Я отвечал им соответствующей мимикой, которая выражала мое неясное отношение к их художеству. Коренастый быстро нарисовал кистью на стекле окна круг и на круге студенческую фуражку. Затем появились точки глаз, приплюснутый нос и линия рта. Он спросил знаками, нравится ли мне мой портрет. Я отвечал утвердительно. Тогда другой нарисовал рядом еще круг, приделал к нему студенческую фуражку, а в круге поставил вопросительный знак. После этого художники отошли от окна и занялись расписыванием стен. Я полюбовался моим портретом и пошел на занятия. Проходя в следующие дни мимо этого помещения, я показывал товарищам мой портрет. Рядом с портретом появились новые каракули, запятые, иероглифы, отдельные знаки нот, но мое изображение так и оставалось нетронутым. Оказалось, что в помещении было открыто группой художников и поэтов новое футуристическое кафе. Однажды группа студийцев-комиссаржевцев уговорила меня зайти и посмотреть, что делается в этом кафе.
– Пойдем, говорят, там читает Маяковский «Облако в штанах». Здорово читает! Пойдем!
Каково было мое удивление, когда я узнал в Маяков ском того маляра, который ставил вопросительный знак на моем лице. Его товарищем оказался художник Бурлюк.
Во все время существования этого кафе мое изображение продолжало красоваться на витрине. И даже когда кафе было уже закрыто и там снова заработала какая-то мастерская, мое изображение почему-то не стерли и оно продолжало украшать подъездной путь к Театру имени В. Ф. Комиссаржевской. Думаю, все поймут, как я жалею, что не вырезал тогда этого стекла.
Первое посещение «Кафе поэтов» и читка своих стихов Маяковским произвели на меня громадное и неожиданное впечатление: сама неповторимая манера и стиль чтения Маяковского, где сочетались внутренняя сила и мощь его стихов с мощью и силой голоса, спокойствие и уверенность с особенной убедительностью его поэтического пафоса, который гремел и парил царственно и который вдруг сменялся простыми, порой острыми, ироническими, сокрушающими, почти бытовыми интонациями, поражавшими своей простотой, словом, то неповторимое в чтении Маяковского, о чем трудно рассказать на бумаге и о чем с восхищением будут вспоминать все люди, которые слушали его чтение. Впечатление от этой манеры, которая, несмотря на свою яркость, почти не оставила подражателей, так как была органически свойственна только ему, – не только было огромно, но и заложило и создало для меня фундамент того нового образа величайшего поэта нашей эпохи, какого-то великолепного образца человека новой эпохи, художника новой эпохи, каким для меня и для многих молодых людей моего времени очень скоро стал Маяковский.
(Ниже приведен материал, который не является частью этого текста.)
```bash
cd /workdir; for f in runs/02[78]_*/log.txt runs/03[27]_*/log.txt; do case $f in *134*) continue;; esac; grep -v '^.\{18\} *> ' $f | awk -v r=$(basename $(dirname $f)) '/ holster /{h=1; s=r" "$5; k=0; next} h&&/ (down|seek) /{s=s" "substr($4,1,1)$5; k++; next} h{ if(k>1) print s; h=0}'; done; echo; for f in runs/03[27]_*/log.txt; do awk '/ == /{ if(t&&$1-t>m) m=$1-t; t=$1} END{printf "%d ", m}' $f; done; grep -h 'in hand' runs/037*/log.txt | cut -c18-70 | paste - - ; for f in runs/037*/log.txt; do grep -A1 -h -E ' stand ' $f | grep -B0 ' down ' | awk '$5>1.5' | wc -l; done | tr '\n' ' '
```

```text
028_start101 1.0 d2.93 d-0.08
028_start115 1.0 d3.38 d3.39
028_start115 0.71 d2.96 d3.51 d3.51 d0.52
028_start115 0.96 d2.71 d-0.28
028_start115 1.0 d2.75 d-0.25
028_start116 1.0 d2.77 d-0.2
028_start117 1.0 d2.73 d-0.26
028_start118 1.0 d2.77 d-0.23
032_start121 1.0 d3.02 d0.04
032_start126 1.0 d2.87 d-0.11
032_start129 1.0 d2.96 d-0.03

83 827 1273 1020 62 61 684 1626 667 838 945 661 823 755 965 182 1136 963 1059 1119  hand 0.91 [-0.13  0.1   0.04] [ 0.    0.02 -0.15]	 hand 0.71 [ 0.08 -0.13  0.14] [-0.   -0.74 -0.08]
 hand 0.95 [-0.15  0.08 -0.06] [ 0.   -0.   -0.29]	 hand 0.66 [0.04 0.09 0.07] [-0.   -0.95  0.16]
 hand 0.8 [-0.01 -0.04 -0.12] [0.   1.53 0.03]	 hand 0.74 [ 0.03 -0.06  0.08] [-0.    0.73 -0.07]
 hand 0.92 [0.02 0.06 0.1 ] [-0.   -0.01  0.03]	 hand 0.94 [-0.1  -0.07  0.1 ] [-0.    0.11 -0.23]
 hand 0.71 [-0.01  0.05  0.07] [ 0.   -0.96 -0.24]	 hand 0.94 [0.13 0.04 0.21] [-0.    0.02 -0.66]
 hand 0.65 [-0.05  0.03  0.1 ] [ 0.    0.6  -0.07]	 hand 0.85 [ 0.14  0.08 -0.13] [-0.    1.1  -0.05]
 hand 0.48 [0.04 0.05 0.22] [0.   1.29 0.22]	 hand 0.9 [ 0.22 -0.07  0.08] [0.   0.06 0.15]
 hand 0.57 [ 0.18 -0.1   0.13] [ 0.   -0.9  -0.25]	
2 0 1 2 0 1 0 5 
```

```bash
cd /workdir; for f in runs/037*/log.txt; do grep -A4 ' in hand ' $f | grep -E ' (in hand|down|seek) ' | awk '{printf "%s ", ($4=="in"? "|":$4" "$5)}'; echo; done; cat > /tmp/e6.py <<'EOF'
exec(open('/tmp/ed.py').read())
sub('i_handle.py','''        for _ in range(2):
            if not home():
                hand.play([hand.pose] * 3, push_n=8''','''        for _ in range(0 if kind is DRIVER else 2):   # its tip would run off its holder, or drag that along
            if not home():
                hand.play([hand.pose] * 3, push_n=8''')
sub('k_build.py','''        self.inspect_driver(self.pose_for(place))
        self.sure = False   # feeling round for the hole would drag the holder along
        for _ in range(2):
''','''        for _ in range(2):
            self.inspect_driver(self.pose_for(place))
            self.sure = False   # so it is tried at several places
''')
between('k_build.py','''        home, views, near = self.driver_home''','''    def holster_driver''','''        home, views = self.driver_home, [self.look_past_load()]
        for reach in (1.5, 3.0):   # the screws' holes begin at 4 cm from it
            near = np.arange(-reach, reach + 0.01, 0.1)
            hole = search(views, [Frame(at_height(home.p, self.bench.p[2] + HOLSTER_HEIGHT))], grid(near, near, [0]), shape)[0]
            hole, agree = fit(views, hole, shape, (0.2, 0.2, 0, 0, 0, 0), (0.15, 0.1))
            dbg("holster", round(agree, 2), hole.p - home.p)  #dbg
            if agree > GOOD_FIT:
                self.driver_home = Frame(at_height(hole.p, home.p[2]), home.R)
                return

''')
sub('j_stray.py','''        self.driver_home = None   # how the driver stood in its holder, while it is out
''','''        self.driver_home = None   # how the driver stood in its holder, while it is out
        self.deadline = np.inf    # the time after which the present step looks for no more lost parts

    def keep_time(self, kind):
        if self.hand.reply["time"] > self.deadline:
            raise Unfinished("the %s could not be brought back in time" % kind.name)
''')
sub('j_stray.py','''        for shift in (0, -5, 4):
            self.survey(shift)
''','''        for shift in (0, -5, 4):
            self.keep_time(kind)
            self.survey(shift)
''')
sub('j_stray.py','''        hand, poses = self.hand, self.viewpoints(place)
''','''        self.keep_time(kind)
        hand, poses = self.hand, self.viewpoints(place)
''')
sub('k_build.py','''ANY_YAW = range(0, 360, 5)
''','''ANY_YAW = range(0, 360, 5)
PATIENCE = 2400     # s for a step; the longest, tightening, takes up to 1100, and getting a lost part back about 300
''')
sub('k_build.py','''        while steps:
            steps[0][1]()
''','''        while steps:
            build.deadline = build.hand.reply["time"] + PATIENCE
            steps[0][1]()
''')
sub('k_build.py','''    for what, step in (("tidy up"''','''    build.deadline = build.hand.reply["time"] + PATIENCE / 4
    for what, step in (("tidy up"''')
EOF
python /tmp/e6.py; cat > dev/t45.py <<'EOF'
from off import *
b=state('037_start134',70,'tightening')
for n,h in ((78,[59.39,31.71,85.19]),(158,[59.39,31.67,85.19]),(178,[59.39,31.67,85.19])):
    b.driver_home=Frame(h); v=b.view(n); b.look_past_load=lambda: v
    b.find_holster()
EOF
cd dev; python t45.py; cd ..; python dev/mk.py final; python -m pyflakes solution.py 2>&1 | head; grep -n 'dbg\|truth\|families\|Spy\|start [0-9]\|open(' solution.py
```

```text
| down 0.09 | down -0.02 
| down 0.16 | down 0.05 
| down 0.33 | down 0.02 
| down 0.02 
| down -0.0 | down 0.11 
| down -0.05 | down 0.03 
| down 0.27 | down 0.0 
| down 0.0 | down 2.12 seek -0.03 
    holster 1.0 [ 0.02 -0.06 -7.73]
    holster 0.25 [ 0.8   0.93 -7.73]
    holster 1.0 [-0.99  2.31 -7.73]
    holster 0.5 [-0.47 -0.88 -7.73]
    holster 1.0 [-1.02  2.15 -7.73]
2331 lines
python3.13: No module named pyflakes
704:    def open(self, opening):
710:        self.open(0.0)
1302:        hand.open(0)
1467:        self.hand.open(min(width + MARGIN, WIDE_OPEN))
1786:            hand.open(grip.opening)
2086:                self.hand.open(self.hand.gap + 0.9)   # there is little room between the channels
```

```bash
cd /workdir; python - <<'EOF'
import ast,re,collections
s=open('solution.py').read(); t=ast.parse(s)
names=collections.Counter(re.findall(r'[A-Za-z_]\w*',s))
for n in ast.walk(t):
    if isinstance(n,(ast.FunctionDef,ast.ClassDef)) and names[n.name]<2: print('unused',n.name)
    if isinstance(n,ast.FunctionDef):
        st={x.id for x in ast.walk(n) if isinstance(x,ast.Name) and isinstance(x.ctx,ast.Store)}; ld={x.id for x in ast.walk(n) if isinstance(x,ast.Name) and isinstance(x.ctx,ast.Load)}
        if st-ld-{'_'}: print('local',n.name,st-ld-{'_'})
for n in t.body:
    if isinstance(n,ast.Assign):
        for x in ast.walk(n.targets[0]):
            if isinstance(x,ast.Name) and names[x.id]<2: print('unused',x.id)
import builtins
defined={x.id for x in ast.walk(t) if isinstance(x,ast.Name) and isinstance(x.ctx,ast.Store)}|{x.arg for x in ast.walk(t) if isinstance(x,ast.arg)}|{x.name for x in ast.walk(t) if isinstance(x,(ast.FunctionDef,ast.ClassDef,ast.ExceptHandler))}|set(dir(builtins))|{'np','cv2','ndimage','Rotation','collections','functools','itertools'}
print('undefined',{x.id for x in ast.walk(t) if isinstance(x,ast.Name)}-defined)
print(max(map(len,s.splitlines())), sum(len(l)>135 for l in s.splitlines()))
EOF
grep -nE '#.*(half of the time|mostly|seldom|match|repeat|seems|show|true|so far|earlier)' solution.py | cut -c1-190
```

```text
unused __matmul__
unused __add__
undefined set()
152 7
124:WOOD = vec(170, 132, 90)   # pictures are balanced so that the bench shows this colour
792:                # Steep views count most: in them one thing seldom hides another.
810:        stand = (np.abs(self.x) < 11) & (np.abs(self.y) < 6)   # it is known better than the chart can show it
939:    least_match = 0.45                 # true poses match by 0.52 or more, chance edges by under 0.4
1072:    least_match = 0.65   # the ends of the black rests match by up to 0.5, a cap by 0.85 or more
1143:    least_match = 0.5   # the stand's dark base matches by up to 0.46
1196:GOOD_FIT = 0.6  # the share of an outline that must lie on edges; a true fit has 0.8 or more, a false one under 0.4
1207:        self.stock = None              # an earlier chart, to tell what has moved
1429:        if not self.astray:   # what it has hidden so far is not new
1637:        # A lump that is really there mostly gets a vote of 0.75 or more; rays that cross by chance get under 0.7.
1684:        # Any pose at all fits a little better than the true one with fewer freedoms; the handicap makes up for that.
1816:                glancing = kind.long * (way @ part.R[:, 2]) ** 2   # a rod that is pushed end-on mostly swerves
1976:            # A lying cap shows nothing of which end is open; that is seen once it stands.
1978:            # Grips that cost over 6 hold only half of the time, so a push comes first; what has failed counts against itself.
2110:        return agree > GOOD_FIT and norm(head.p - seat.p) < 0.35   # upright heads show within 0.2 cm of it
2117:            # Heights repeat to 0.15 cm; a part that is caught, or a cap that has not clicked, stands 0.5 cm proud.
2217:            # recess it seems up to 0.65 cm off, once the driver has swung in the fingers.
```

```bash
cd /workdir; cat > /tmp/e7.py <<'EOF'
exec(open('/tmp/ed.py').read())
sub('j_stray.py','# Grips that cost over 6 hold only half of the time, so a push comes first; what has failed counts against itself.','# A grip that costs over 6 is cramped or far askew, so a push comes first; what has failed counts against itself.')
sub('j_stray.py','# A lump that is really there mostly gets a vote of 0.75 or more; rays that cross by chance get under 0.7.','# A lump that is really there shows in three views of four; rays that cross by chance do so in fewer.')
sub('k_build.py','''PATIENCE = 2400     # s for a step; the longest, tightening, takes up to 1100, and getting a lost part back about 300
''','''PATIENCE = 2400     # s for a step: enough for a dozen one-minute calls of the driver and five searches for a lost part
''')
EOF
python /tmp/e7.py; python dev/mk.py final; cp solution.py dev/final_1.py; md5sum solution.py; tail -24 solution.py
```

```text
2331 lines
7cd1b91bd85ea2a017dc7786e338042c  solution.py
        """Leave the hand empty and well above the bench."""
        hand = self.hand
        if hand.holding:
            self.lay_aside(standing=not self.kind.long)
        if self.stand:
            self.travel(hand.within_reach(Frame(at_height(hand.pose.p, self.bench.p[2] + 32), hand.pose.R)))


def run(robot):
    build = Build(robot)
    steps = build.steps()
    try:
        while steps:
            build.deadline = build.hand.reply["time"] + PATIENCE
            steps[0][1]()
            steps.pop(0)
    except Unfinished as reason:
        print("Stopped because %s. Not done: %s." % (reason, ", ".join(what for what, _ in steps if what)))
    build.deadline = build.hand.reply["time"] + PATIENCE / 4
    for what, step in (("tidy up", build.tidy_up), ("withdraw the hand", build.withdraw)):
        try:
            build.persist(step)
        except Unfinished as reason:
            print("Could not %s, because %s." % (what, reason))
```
Неверно будет, если я скажу, что любовь к Маяковскому у меня возникла сразу в этом кафе поэтов. Много было еще непонятного и ошарашивающего. Но я уже не мог пройти мимо первого огромного впечатления. Я обрел веру, которая в дальнейшем, на разных этапах, все больше и больше укреплялась, веру в то, что это и есть первый и великий поэт нашего времени.